Deleting a symbol means, taking it out of the symbol tree and checking (changing to 'nil') all references to it in memory.



To delete a whole symbol space you have to delete the context symbol twice. The first time it will remove all its symbols hosted and demote the context symbol to a normal symbols. The second time, the context symbol will be deleted too.


QuoteAnother low hanging fruit seems to be function "rename-symbol"


Possible but not low hanging ;-). The symbol would have to be deleted then created again and all references to the old one changed to the new one. Symbols are maintained in a so called "Red Black Binary Tree" (see: http://en.wikipedia.org/wiki/Red-black_tree">http://en.wikipedia.org/wiki/Red-black_tree ). This means you cannot just rename the symbol entry, but the symbol gets a new place in the tree depending on its name.

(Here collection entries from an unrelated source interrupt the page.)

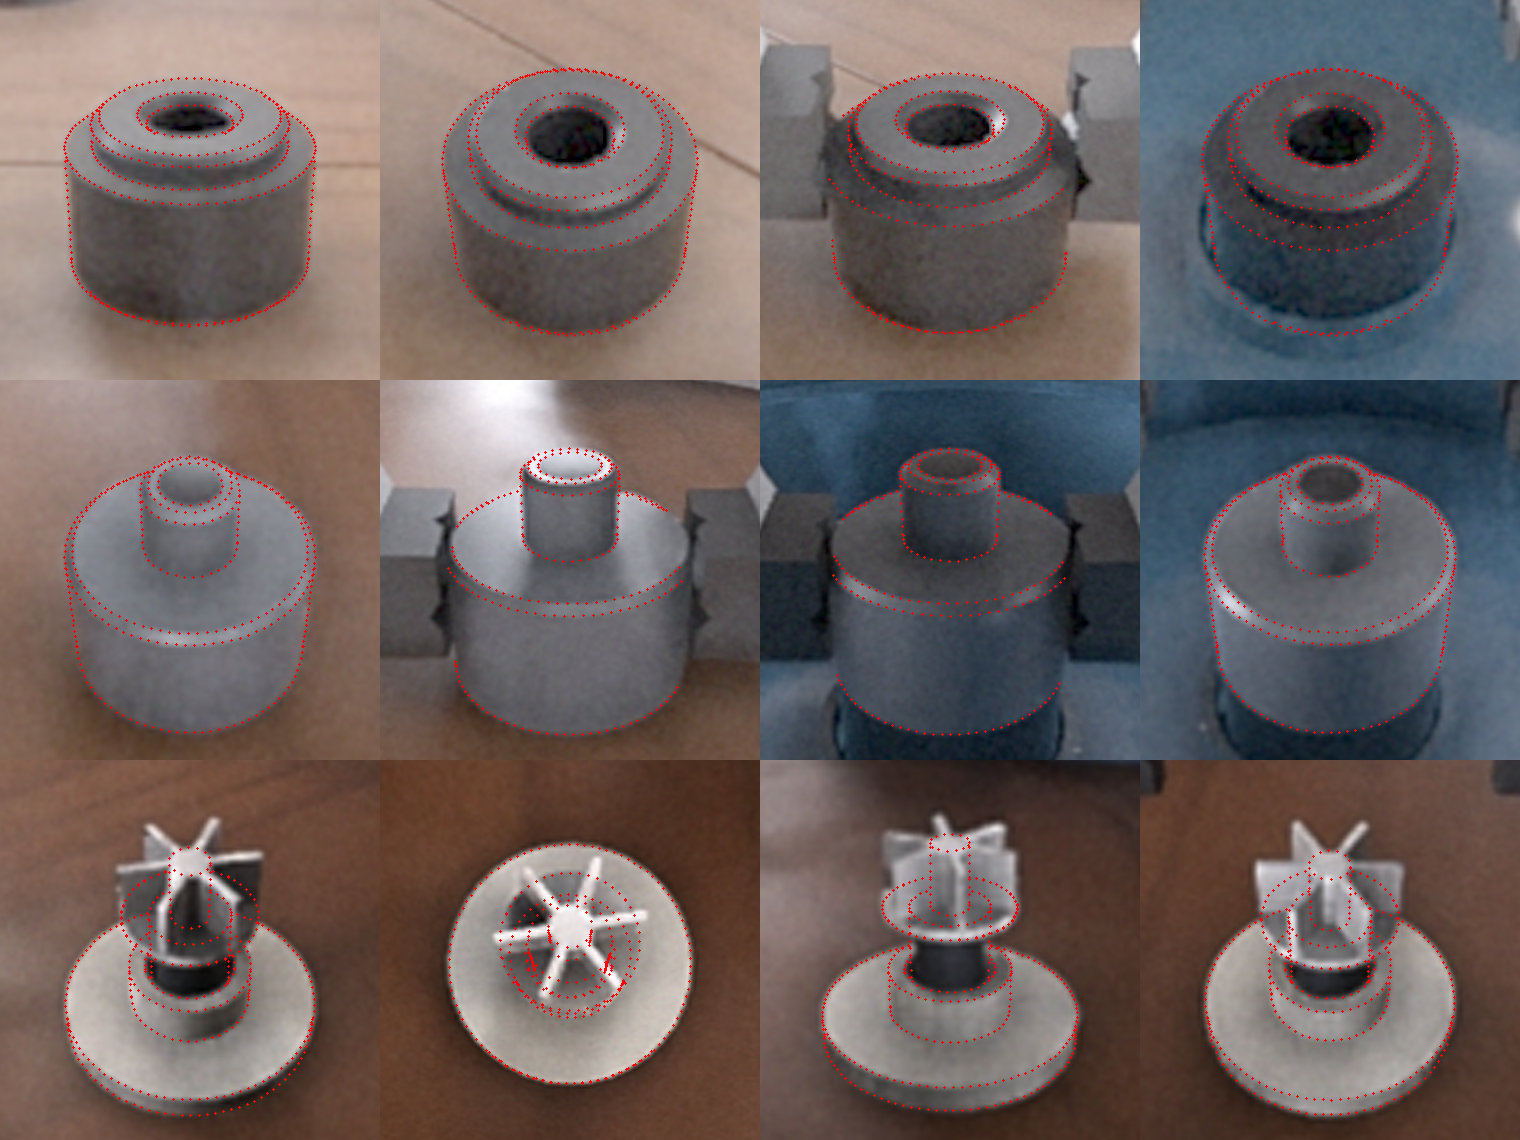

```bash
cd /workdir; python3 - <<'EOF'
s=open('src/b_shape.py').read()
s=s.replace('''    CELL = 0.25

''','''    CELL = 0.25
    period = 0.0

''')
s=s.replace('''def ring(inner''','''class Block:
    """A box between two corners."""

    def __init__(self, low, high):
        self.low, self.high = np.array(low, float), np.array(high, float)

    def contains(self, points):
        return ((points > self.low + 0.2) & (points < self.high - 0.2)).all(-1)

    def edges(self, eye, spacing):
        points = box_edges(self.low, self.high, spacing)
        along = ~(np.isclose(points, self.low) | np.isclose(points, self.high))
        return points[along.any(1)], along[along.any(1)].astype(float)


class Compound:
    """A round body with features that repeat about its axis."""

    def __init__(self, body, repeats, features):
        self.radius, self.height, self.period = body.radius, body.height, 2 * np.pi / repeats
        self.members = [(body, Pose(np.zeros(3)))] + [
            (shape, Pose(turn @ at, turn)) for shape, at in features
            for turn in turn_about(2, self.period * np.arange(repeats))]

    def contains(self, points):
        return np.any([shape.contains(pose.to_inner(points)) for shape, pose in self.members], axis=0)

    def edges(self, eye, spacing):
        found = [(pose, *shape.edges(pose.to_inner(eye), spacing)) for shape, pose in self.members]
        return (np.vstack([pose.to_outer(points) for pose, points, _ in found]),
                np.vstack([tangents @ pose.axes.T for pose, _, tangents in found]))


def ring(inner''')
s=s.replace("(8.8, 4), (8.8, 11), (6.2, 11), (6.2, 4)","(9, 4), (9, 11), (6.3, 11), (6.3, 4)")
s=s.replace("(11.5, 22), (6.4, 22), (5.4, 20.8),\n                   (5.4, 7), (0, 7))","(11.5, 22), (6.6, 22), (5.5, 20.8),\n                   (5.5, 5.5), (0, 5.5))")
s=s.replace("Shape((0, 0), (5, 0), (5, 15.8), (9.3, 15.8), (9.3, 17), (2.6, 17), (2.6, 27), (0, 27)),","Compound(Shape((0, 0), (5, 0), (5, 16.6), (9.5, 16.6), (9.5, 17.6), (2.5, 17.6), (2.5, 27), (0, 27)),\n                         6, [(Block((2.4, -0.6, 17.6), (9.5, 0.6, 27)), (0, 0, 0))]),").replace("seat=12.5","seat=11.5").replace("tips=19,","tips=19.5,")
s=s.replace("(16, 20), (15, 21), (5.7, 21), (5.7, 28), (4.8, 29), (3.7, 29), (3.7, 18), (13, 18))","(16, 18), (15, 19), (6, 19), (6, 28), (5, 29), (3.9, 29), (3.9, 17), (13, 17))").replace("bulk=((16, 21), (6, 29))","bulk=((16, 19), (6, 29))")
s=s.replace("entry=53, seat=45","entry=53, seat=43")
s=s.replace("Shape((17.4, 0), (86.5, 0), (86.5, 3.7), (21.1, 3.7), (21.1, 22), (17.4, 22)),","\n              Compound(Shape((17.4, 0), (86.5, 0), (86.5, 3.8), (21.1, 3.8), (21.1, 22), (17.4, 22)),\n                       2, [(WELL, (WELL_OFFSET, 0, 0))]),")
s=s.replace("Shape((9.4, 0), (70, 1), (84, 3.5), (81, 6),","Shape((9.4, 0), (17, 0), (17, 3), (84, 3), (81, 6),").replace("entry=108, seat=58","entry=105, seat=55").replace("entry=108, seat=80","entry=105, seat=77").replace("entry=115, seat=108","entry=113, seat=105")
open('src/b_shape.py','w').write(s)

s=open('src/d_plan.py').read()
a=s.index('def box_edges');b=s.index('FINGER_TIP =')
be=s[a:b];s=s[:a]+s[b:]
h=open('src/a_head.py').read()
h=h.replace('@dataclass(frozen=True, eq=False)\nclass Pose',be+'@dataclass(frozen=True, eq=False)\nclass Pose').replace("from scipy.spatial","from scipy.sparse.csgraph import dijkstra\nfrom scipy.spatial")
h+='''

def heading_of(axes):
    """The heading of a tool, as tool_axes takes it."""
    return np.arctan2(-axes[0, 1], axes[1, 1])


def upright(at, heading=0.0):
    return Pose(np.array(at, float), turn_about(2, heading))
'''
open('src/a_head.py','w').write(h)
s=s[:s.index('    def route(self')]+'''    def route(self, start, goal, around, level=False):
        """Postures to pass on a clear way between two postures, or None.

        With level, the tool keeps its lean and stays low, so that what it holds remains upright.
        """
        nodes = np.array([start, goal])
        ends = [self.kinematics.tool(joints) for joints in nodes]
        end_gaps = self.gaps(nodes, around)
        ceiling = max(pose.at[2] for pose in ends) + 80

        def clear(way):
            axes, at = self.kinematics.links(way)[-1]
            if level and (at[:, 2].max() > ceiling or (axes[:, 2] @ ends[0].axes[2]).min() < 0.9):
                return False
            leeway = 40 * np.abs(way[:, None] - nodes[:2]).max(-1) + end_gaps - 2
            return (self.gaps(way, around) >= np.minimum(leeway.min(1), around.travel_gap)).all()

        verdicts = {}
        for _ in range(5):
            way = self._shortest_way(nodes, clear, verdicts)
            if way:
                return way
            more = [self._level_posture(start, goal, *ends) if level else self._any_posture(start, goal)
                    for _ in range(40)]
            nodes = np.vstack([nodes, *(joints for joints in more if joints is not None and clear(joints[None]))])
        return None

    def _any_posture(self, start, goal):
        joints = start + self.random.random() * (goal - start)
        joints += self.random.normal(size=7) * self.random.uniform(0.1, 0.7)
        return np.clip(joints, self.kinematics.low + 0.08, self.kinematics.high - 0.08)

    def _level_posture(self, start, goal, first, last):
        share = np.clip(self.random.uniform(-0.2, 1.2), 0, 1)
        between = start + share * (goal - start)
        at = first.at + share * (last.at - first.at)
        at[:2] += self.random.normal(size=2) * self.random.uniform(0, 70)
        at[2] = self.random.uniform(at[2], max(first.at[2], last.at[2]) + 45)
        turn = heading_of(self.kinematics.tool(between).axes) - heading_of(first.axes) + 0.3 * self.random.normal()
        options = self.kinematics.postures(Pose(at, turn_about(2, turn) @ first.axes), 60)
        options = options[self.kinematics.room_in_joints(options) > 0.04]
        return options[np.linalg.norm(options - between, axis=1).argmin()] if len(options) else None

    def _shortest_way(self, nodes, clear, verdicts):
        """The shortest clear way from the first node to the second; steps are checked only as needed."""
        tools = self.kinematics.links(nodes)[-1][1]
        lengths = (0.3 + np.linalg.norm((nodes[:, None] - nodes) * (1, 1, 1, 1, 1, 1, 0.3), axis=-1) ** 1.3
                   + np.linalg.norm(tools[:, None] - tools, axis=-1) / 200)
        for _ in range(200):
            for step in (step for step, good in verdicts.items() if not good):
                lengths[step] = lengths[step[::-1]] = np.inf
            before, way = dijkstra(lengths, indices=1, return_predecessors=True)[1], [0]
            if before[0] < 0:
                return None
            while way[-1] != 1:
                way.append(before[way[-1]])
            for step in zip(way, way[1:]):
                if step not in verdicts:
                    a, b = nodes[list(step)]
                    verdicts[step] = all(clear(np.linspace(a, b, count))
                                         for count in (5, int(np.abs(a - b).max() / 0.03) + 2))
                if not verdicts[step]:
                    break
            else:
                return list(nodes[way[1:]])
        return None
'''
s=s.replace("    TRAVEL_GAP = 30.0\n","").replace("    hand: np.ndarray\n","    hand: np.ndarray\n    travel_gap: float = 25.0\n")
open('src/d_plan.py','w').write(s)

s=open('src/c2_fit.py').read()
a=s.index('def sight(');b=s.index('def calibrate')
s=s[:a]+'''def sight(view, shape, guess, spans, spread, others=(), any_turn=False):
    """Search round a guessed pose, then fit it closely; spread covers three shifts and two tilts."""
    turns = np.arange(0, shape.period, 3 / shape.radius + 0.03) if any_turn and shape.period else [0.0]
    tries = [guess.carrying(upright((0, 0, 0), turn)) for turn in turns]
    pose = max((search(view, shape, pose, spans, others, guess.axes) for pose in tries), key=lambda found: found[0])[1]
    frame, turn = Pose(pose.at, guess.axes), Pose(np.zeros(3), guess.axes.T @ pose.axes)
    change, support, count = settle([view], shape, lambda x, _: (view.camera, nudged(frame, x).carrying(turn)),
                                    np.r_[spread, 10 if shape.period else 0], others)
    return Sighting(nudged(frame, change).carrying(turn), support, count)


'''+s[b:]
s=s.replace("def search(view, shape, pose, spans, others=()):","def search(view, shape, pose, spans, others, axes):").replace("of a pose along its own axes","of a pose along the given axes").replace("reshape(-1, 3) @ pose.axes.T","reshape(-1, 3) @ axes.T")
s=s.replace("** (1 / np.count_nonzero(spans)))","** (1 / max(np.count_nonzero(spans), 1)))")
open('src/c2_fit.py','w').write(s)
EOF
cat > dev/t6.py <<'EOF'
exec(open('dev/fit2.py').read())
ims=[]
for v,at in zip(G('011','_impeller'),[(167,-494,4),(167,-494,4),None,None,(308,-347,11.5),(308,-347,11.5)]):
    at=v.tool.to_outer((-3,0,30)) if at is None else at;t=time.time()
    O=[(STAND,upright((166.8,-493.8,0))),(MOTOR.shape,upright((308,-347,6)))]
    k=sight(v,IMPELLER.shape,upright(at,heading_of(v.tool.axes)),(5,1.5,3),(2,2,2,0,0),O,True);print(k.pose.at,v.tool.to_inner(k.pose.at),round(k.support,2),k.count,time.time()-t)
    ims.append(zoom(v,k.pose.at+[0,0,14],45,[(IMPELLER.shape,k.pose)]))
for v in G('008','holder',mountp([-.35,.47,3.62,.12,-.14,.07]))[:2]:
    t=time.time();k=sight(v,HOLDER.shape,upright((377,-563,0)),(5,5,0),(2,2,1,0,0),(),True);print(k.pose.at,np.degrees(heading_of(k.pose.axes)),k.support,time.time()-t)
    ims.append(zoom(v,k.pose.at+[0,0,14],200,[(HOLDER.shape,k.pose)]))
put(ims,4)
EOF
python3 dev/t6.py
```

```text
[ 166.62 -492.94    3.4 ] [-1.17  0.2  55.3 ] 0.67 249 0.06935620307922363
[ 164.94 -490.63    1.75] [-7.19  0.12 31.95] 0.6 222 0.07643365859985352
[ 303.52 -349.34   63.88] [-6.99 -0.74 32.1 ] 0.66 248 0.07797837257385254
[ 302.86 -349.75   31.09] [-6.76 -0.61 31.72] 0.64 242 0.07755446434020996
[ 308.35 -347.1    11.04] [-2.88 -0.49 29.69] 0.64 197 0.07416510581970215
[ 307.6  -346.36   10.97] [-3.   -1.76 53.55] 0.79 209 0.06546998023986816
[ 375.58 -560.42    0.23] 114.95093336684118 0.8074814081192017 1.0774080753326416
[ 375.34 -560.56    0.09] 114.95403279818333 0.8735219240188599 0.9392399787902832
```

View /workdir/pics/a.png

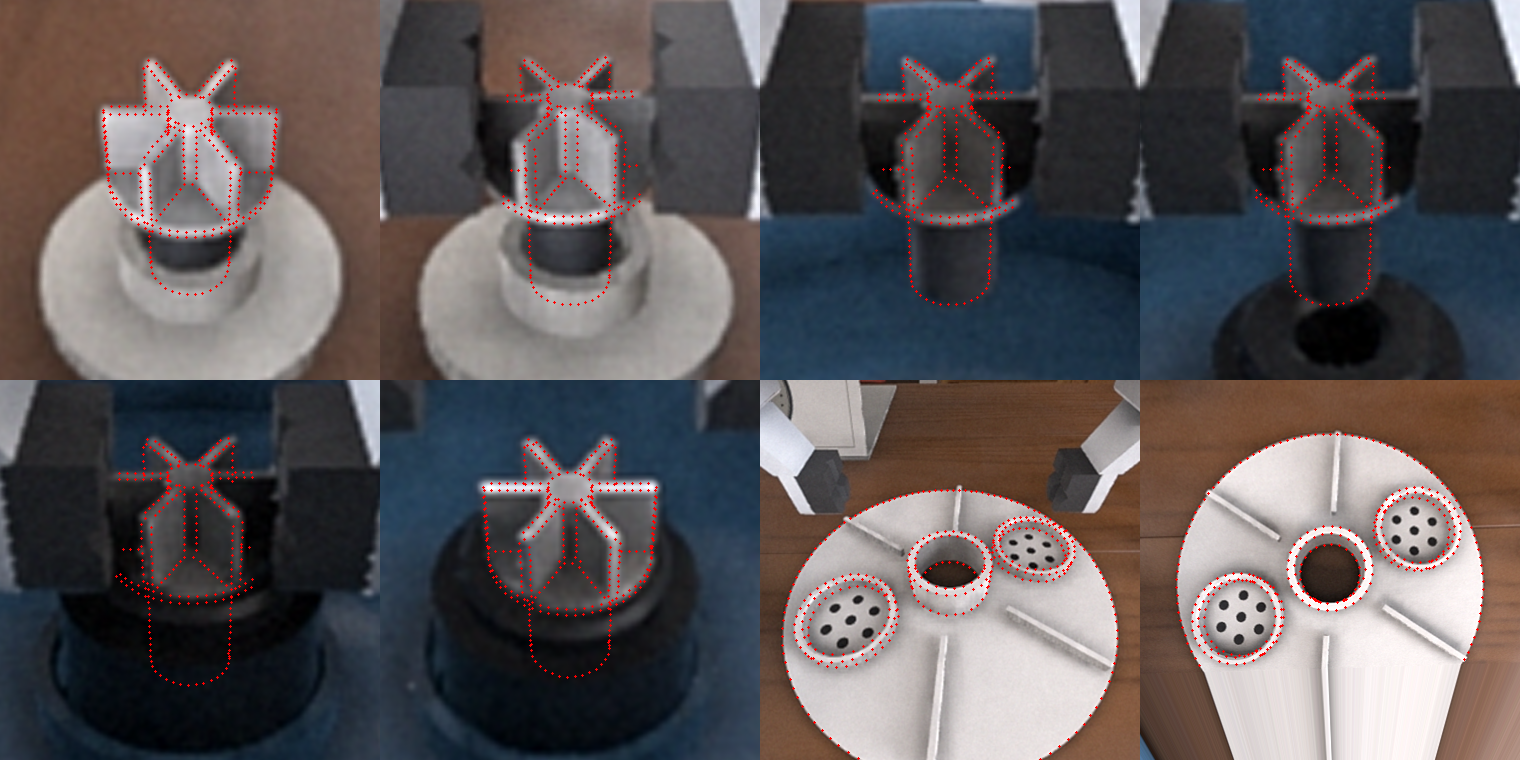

The implementation used in newLISP is by Thomas Niemann: http://epaperpress.com/sortsearch/download/sortsearch.pdf">http://epaperpress.com/sortsearch/downl ... search.pdf">http://epaperpress.com/sortsearch/download/sortsearch.pdf



More recently a newer implementation has popped up on the web and has been widely discussed and got mixed reviews. I have looked into it and decided to stay with the present one for the time beeing. Symbol handling is very central to newLISP itself as namespaces and hashing are handled by it.

Jeff

#13
Lutz - couldn't you just point another symbol to the root of the context and then delete the original?